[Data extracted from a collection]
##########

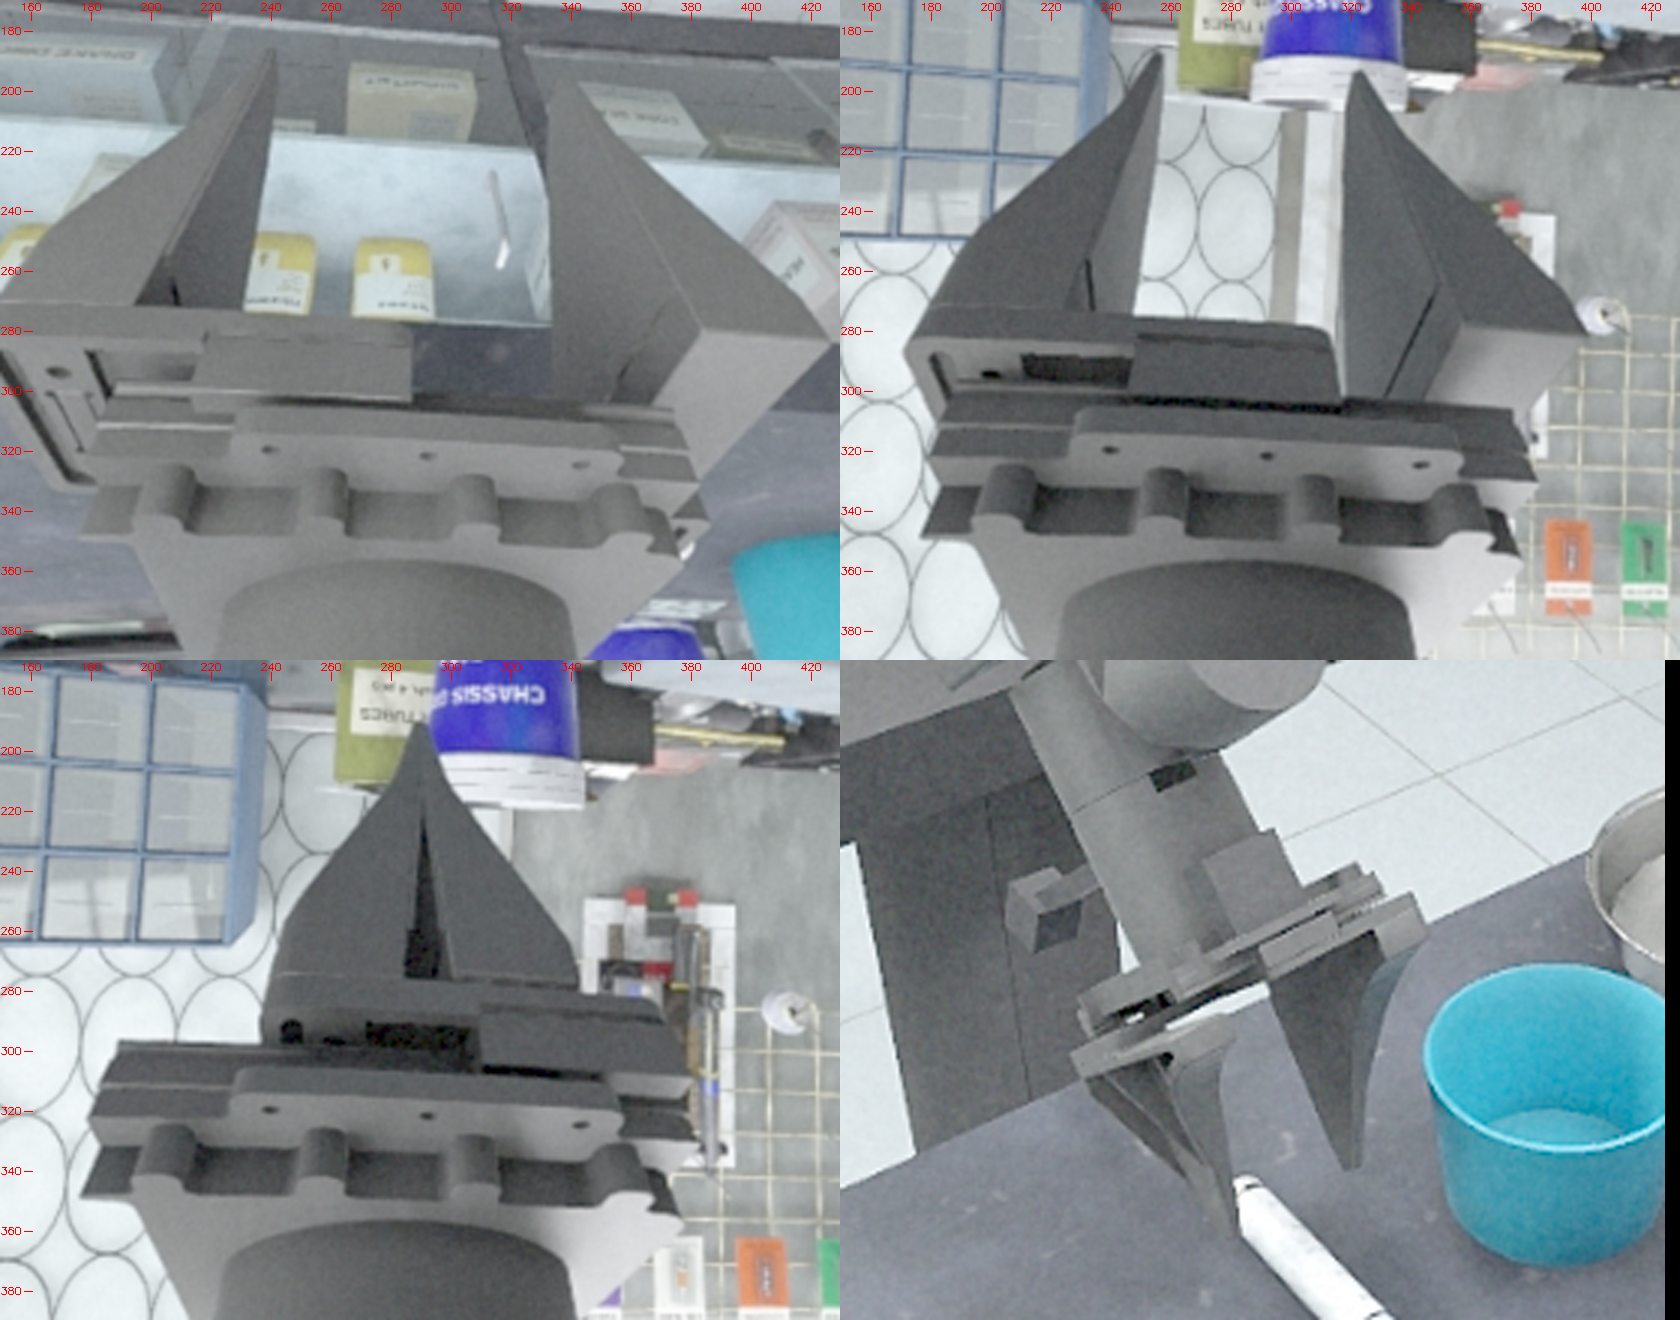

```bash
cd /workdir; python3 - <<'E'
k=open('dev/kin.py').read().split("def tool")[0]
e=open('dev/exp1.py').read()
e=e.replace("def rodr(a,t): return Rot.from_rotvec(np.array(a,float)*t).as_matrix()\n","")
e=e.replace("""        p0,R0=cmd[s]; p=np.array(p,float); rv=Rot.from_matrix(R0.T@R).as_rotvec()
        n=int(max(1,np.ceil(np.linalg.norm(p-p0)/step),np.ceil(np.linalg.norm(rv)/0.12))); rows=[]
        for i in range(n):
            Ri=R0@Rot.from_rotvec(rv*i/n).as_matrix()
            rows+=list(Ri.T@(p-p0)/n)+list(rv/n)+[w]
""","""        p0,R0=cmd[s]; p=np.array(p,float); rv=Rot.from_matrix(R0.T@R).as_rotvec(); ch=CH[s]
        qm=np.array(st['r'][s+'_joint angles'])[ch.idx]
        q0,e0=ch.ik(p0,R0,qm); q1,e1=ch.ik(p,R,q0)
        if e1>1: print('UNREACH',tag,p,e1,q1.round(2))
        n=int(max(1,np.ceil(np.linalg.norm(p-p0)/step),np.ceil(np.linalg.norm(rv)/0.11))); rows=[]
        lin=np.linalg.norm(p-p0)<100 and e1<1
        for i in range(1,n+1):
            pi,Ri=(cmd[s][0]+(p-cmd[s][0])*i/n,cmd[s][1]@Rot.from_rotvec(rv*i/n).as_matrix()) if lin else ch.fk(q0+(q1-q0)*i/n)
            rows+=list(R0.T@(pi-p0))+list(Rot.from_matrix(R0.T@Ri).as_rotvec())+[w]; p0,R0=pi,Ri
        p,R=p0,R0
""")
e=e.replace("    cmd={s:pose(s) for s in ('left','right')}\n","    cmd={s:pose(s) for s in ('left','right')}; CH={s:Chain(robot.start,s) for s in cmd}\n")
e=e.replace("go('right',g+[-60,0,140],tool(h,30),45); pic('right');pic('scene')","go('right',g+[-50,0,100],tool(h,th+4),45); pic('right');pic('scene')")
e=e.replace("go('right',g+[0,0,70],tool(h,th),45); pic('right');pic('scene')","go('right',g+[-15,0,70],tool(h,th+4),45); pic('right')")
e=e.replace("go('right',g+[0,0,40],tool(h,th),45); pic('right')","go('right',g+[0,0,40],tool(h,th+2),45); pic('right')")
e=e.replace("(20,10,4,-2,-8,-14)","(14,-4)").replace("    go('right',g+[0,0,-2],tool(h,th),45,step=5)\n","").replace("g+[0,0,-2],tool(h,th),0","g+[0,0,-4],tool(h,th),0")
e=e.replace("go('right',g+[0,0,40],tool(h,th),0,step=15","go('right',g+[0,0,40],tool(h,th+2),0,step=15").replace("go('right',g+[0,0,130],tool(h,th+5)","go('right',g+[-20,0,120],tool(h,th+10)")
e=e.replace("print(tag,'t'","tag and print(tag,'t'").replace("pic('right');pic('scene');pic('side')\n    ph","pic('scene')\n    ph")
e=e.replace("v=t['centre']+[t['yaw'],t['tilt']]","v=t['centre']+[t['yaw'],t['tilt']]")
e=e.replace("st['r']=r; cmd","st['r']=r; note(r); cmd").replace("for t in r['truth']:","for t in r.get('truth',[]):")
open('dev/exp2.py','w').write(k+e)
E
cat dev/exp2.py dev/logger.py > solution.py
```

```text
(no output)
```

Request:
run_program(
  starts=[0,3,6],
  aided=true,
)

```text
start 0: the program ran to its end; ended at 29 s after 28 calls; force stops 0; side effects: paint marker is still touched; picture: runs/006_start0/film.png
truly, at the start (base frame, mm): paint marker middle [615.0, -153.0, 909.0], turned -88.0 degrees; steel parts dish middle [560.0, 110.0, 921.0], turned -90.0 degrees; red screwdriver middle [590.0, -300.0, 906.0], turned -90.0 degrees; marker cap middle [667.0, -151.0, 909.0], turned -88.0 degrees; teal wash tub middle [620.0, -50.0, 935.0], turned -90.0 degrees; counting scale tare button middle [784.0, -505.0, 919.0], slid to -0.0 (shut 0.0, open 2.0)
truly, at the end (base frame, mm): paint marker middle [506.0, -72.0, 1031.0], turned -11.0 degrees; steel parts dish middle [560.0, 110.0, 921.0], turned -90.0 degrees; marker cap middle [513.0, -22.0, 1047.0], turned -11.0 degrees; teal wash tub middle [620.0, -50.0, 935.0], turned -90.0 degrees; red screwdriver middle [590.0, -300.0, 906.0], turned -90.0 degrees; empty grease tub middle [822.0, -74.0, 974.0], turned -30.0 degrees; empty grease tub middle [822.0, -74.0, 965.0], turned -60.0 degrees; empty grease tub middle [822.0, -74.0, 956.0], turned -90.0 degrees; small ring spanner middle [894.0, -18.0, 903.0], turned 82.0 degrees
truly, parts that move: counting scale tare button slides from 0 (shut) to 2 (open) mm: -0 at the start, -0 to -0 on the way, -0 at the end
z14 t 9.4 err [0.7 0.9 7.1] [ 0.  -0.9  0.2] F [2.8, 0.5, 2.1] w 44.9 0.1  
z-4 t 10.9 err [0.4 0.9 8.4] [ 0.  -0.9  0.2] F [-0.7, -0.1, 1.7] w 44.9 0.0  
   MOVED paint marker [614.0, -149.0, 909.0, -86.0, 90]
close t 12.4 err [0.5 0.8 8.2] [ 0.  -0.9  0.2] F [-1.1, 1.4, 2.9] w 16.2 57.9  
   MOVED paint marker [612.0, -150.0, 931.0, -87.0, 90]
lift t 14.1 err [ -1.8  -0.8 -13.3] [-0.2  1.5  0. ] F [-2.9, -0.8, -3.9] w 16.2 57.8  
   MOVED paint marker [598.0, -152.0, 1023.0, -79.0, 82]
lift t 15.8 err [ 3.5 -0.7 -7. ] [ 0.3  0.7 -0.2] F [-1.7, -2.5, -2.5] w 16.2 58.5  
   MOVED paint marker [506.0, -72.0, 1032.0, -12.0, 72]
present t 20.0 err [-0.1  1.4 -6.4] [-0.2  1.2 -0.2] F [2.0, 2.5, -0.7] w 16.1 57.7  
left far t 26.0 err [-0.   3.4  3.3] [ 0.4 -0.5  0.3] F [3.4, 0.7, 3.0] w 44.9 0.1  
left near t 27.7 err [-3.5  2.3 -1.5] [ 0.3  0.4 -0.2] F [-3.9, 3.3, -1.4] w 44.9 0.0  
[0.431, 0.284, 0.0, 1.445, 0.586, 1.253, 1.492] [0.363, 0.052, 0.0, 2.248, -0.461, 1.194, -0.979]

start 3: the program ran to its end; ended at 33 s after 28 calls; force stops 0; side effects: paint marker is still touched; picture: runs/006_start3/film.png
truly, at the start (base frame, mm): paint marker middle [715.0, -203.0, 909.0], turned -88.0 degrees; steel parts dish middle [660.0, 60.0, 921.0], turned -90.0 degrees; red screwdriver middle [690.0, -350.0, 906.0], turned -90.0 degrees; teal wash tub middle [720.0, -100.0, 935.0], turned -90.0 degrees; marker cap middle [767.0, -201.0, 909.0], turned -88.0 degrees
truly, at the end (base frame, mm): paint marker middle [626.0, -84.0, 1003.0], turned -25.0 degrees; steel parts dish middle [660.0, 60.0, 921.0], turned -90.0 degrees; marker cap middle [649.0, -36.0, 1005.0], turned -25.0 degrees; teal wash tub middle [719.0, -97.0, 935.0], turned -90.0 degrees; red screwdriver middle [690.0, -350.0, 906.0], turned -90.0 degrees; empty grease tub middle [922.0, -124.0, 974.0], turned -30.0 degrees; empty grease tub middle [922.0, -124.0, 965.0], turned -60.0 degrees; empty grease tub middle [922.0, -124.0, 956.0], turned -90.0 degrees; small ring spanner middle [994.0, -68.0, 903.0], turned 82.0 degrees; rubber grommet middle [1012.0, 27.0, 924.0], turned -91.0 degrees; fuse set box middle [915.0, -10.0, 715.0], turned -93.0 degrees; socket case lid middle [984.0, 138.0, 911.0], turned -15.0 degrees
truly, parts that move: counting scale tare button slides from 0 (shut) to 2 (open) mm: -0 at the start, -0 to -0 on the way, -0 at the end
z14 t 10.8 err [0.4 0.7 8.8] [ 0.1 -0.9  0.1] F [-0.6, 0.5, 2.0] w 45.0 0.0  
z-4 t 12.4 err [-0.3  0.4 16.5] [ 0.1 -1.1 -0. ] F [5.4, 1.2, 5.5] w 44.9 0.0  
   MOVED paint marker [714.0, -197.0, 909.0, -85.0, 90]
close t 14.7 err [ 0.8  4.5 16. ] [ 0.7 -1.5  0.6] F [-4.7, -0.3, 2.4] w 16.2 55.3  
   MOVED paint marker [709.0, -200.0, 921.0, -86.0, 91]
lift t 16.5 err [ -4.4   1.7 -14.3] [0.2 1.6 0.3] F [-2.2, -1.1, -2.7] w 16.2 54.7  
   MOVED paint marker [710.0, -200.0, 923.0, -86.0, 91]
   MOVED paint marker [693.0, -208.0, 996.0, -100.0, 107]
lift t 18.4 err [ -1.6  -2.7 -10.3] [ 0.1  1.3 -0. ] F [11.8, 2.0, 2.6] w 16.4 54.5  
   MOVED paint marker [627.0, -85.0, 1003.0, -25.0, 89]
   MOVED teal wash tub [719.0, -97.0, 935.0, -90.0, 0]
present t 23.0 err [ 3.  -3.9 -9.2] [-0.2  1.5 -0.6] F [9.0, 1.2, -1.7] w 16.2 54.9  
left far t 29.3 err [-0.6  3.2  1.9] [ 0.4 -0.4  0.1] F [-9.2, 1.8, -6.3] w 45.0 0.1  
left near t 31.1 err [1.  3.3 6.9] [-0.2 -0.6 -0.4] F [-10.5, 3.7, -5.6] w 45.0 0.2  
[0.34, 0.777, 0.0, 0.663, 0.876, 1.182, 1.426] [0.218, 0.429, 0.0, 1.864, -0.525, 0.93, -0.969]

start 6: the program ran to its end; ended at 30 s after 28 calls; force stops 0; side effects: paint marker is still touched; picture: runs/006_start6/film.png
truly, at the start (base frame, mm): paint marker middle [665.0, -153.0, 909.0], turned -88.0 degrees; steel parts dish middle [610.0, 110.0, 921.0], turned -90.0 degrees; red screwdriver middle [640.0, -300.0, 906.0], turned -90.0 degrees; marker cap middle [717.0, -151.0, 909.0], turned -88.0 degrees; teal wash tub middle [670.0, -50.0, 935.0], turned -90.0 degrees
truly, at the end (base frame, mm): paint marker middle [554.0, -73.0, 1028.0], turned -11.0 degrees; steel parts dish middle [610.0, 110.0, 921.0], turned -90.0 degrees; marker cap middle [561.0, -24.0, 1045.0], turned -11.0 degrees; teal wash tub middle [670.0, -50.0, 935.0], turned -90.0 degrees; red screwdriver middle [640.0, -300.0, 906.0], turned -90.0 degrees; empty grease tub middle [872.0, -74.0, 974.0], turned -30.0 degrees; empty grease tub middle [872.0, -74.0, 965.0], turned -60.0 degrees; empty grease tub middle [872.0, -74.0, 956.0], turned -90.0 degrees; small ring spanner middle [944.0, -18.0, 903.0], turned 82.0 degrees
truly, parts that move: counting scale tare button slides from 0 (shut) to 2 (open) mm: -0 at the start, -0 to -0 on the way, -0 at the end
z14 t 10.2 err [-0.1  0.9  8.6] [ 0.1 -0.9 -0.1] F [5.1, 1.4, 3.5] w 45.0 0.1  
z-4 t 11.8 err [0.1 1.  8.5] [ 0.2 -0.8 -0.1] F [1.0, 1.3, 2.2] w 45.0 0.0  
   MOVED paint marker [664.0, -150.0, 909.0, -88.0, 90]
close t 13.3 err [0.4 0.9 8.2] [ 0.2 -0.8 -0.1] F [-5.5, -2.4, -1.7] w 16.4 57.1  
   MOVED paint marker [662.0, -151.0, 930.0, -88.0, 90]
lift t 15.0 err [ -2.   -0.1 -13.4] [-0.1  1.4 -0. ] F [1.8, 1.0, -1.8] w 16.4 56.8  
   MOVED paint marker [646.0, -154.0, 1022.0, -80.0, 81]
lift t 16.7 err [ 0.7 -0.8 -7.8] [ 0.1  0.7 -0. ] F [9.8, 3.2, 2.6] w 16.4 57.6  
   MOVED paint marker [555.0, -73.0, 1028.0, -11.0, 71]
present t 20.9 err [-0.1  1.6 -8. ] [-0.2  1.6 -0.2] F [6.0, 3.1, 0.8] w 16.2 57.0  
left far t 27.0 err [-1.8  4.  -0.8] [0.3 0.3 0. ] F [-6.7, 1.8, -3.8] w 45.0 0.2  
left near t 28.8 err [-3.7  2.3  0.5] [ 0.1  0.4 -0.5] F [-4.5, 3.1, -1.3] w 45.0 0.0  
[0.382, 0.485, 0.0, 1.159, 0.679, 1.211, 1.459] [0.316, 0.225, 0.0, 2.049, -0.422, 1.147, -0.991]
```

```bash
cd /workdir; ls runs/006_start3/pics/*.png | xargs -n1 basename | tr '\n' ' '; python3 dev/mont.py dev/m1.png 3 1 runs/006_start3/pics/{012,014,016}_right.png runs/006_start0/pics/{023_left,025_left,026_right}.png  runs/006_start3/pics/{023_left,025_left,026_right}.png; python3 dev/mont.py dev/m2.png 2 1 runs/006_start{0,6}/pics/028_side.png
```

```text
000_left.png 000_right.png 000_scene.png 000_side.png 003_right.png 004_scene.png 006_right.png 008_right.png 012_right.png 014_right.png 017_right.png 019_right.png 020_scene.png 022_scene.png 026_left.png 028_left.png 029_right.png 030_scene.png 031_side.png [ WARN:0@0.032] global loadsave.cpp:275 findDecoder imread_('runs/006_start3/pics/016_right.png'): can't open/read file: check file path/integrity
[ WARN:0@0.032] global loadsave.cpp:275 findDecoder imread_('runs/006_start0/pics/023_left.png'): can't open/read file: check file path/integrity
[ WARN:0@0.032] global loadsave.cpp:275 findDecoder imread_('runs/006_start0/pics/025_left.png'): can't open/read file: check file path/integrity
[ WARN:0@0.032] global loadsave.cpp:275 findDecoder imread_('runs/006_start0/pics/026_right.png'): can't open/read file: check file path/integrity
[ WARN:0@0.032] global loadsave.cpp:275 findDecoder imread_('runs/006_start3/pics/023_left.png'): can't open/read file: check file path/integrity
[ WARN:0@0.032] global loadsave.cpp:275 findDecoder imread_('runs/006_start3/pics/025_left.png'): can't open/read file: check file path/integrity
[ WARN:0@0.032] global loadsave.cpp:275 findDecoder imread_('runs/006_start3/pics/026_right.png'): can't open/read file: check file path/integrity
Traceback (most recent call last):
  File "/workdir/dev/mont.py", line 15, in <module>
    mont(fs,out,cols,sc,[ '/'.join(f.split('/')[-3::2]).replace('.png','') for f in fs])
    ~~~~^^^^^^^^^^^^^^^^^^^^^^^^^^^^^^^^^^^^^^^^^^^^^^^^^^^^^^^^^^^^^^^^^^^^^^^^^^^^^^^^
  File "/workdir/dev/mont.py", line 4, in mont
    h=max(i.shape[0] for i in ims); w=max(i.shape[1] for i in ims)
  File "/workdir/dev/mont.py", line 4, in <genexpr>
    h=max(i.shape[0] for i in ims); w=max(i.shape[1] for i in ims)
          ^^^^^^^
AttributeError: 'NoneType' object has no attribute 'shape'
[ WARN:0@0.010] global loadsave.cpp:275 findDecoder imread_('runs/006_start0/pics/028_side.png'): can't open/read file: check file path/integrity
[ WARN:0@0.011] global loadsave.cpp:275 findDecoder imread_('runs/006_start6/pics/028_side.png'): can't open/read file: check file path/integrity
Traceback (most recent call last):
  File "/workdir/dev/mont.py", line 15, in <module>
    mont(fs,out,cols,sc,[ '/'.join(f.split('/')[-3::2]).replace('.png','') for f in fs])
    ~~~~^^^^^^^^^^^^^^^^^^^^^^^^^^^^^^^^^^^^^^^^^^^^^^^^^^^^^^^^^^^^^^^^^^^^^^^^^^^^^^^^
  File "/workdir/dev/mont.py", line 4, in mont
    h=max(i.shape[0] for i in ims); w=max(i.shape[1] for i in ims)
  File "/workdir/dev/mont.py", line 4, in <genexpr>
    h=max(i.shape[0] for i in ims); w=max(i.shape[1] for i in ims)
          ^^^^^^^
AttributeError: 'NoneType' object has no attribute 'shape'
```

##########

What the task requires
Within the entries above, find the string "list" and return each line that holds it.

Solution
            rows+=list(Ri.T@(p-p0)/n)+list(rv/n)+[w]
            rows+=list(R0.T@(pi-p0))+list(Rot.from_matrix(R0.T@Ri).as_rotvec())+[w]; p0,R0=pi,Ri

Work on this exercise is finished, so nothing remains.